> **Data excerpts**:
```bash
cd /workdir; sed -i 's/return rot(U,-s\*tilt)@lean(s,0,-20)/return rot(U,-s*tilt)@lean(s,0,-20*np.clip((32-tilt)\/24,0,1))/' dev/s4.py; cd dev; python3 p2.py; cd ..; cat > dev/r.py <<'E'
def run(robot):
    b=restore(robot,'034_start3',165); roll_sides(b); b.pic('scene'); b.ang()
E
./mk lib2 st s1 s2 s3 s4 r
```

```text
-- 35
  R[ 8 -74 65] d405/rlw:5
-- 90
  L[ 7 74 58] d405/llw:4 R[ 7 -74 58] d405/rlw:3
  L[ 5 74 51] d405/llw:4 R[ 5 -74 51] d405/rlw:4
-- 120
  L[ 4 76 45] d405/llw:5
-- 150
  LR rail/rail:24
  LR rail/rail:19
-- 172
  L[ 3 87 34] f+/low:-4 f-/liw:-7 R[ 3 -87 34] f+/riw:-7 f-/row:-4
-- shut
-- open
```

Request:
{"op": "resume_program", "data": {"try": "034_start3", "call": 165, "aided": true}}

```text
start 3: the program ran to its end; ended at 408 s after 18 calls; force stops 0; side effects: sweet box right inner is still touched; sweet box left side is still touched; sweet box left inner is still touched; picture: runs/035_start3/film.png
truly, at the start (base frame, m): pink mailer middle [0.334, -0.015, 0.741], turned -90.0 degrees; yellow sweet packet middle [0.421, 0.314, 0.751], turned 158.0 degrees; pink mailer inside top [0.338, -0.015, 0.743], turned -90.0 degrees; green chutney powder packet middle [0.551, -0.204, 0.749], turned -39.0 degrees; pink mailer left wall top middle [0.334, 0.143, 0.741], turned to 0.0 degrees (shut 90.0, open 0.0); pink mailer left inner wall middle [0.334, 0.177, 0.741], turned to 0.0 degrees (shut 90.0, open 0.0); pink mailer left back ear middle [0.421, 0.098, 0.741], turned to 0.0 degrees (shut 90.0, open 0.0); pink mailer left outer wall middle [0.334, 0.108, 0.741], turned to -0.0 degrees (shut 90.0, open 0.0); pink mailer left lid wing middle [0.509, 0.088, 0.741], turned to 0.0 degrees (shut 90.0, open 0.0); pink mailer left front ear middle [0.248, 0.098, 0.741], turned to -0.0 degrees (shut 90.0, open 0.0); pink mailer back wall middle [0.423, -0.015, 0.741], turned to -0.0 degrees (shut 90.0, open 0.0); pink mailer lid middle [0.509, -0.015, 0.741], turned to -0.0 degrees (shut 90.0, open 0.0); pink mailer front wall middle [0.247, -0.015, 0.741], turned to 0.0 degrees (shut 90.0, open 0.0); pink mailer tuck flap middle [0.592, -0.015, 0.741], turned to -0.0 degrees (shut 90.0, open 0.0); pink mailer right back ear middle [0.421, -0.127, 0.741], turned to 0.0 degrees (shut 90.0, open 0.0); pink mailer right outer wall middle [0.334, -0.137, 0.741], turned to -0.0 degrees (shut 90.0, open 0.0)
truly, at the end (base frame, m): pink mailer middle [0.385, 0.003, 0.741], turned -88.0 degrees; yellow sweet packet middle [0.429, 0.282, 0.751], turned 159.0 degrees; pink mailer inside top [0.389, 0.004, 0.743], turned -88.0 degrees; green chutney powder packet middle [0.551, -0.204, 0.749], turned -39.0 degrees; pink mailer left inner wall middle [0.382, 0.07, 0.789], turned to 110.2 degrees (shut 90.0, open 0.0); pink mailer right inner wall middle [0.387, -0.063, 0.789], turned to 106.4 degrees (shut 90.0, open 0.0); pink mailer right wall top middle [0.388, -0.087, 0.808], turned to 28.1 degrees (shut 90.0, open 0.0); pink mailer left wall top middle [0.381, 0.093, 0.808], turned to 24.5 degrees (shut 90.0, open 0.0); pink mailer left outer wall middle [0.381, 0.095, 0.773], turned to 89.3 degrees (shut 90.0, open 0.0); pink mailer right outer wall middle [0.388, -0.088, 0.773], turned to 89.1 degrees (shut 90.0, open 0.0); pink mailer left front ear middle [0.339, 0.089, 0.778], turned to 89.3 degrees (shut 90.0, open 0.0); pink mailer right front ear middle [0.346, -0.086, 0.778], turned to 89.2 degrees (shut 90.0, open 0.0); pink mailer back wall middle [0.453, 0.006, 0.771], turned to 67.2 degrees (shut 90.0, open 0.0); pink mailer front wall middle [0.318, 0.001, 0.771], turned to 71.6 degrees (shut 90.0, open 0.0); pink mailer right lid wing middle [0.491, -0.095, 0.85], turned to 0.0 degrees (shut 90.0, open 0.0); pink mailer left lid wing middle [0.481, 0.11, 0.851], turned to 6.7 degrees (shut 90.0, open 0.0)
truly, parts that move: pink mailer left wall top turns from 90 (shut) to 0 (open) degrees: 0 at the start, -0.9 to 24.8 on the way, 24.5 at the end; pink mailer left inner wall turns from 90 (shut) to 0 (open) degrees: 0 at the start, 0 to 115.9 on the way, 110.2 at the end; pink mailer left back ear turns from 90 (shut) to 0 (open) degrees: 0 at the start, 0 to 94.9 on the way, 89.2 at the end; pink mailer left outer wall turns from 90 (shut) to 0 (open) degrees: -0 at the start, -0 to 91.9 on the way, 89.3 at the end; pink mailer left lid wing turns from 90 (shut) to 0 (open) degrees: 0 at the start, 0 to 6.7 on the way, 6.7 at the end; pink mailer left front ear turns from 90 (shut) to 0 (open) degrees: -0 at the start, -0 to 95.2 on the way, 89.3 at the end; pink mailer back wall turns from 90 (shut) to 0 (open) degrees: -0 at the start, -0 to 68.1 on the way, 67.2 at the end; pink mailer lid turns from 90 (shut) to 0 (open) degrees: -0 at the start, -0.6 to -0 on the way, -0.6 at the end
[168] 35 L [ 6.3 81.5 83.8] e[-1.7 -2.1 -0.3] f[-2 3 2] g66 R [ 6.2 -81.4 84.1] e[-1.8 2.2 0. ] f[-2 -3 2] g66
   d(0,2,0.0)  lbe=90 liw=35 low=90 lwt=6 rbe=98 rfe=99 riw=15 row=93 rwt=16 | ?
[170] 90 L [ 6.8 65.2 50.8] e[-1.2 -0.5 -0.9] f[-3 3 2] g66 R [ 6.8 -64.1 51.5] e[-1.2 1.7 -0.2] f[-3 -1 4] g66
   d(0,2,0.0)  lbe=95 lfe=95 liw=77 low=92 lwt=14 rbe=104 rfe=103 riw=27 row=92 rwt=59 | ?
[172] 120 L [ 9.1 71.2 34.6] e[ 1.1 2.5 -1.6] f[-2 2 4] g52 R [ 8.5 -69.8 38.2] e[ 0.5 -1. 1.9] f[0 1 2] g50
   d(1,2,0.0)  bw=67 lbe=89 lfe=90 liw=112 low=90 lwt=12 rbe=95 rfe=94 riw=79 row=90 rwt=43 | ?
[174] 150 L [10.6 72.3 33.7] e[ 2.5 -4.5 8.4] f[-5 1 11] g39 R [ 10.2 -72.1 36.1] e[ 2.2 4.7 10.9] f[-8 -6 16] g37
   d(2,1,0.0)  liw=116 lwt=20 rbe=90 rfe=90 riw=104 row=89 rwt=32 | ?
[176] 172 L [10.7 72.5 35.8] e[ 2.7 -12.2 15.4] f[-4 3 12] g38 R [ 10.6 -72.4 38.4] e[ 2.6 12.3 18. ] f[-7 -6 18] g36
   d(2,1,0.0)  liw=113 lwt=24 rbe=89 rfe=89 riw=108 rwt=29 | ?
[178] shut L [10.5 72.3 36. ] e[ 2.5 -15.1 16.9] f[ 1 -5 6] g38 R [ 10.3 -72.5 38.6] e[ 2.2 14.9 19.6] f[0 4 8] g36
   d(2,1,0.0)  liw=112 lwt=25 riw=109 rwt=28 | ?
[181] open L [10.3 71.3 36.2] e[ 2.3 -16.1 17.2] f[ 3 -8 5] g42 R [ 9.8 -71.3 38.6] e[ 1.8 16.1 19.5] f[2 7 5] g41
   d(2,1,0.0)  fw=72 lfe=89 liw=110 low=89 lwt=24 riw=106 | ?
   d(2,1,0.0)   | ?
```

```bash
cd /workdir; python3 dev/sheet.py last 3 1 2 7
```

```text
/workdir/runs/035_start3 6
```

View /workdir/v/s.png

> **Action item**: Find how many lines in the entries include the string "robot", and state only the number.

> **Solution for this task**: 2